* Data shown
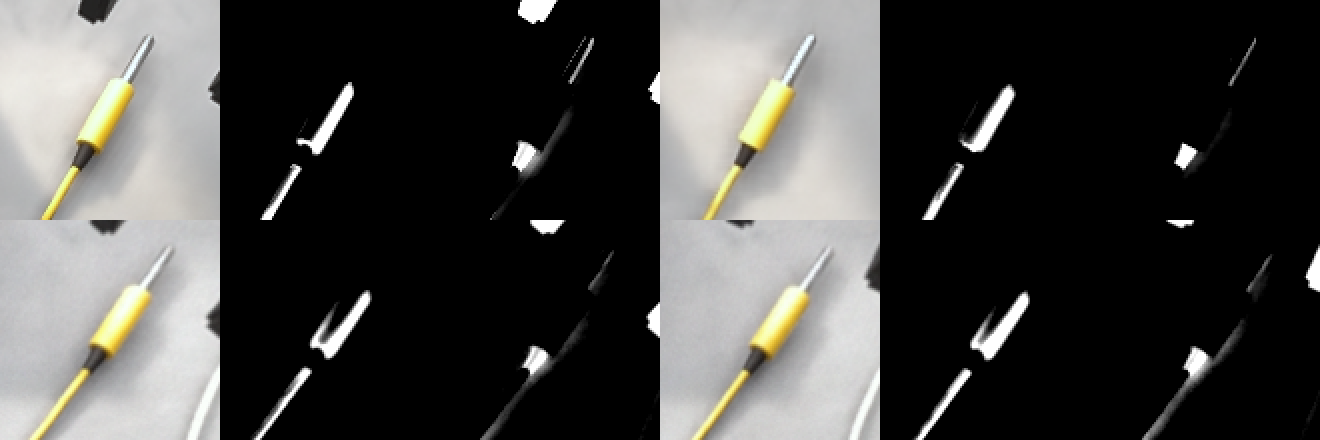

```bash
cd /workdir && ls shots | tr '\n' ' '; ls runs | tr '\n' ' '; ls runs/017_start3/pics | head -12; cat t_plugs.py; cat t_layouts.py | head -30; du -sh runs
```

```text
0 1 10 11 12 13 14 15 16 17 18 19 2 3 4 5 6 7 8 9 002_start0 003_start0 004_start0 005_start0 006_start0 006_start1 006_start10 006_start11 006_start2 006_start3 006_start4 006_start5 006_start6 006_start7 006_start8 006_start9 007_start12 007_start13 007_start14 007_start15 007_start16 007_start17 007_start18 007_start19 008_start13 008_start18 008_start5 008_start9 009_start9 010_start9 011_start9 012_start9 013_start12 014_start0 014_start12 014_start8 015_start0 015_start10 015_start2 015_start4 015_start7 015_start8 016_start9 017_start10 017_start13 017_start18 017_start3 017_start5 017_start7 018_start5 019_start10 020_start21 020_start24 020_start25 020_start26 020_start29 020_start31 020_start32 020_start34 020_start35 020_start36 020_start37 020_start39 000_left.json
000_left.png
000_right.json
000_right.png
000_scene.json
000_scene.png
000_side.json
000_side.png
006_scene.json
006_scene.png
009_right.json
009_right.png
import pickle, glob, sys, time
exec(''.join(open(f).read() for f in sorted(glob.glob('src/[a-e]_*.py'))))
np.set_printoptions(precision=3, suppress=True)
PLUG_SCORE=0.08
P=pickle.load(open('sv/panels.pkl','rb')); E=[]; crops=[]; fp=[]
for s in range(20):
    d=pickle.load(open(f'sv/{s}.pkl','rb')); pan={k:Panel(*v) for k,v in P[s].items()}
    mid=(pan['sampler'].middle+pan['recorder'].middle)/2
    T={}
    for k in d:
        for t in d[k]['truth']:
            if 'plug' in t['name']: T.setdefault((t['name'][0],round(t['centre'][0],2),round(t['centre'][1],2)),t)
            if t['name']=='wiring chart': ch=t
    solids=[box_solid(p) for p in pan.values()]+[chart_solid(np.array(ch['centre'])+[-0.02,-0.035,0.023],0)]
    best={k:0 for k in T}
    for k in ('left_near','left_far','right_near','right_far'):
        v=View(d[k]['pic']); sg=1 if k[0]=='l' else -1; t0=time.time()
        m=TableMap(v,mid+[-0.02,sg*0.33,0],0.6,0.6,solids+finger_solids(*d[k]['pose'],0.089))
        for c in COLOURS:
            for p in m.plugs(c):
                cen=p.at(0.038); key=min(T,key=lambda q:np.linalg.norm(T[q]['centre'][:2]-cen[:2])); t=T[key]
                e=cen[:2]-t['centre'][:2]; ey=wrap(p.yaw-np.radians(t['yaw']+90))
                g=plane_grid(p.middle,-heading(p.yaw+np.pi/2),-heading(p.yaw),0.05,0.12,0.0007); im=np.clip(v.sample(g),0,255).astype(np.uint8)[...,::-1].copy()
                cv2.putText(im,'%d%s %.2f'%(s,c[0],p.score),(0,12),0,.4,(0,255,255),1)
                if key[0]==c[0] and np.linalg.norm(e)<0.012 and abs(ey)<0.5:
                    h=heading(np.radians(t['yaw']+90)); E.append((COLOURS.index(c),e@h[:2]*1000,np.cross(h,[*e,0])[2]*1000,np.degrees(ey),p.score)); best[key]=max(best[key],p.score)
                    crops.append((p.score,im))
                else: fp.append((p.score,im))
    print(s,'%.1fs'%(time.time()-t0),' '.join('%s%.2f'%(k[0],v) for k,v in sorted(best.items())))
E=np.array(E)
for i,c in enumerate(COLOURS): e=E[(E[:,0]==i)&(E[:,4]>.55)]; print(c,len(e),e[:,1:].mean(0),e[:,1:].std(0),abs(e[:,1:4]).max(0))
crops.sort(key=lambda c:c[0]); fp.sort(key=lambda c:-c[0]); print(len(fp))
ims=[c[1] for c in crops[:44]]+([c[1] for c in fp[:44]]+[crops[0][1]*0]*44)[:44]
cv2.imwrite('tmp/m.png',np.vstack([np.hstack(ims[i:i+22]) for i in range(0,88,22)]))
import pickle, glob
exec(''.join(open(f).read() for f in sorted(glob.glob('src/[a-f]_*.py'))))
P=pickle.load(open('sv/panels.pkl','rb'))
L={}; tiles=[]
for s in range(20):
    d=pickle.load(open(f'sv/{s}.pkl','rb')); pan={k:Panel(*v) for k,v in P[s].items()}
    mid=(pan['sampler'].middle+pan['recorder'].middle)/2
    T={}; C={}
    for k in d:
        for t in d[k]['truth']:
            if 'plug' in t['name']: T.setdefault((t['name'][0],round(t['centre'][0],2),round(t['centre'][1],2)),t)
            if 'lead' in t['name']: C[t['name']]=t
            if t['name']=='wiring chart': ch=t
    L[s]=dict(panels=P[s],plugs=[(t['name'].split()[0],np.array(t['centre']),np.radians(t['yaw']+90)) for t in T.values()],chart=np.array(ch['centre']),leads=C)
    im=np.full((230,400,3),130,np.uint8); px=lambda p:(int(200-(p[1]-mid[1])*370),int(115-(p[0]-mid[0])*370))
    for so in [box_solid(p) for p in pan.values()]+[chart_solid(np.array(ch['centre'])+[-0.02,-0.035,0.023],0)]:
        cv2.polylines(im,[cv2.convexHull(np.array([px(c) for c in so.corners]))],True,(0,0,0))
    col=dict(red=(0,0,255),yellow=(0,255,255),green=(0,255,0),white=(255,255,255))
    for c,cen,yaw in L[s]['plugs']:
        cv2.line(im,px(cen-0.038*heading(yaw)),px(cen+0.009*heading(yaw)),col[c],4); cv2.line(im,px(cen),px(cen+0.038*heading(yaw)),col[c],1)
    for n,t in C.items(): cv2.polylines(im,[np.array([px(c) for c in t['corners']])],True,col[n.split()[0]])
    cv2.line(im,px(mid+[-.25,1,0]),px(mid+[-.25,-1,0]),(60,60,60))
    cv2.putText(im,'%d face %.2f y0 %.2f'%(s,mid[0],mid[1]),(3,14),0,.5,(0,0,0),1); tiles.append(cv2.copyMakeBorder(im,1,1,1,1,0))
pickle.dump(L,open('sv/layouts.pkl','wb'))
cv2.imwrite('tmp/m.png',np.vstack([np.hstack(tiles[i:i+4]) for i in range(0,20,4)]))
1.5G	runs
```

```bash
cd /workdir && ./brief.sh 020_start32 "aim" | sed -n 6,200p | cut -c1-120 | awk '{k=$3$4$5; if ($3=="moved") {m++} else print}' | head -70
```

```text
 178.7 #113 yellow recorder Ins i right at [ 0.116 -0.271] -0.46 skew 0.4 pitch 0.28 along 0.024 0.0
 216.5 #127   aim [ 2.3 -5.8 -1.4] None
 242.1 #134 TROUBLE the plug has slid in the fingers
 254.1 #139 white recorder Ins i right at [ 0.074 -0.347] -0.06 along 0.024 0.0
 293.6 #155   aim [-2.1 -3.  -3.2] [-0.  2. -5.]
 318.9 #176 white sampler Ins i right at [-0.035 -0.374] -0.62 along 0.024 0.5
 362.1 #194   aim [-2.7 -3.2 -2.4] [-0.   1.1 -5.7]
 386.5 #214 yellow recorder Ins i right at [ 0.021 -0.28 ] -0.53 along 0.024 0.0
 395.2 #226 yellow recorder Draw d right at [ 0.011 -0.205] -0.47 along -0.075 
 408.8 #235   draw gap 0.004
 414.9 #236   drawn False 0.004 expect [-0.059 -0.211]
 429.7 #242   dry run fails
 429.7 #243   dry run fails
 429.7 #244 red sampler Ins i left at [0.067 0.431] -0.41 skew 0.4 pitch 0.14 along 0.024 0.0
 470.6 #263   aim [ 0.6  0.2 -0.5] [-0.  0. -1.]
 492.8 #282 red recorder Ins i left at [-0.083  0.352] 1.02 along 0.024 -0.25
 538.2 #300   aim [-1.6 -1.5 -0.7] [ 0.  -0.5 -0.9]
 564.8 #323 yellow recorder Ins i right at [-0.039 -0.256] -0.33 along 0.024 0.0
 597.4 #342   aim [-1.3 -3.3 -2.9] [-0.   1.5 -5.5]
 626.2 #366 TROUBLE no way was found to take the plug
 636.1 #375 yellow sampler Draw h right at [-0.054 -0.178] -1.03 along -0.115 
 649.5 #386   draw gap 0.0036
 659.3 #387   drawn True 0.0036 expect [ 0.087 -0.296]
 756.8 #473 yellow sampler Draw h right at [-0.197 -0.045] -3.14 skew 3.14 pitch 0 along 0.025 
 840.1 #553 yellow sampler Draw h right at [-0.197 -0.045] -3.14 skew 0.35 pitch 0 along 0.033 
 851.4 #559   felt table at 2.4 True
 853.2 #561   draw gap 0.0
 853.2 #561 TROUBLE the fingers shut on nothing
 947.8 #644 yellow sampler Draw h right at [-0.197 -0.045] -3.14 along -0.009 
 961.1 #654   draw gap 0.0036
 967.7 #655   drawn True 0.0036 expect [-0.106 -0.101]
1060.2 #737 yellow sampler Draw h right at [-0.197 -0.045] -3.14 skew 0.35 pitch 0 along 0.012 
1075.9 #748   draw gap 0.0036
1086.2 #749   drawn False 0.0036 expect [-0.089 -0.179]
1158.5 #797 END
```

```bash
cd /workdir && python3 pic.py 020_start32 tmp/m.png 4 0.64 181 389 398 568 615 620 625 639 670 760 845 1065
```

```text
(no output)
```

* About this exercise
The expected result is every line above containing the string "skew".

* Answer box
 178.7 #113 yellow recorder Ins i right at [ 0.116 -0.271] -0.46 skew 0.4 pitch 0.28 along 0.024 0.0
 429.7 #244 red sampler Ins i left at [0.067 0.431] -0.41 skew 0.4 pitch 0.14 along 0.024 0.0
 756.8 #473 yellow sampler Draw h right at [-0.197 -0.045] -3.14 skew 3.14 pitch 0 along 0.025 
 840.1 #553 yellow sampler Draw h right at [-0.197 -0.045] -3.14 skew 0.35 pitch 0 along 0.033 
1060.2 #737 yellow sampler Draw h right at [-0.197 -0.045] -3.14 skew 0.35 pitch 0 along 0.012 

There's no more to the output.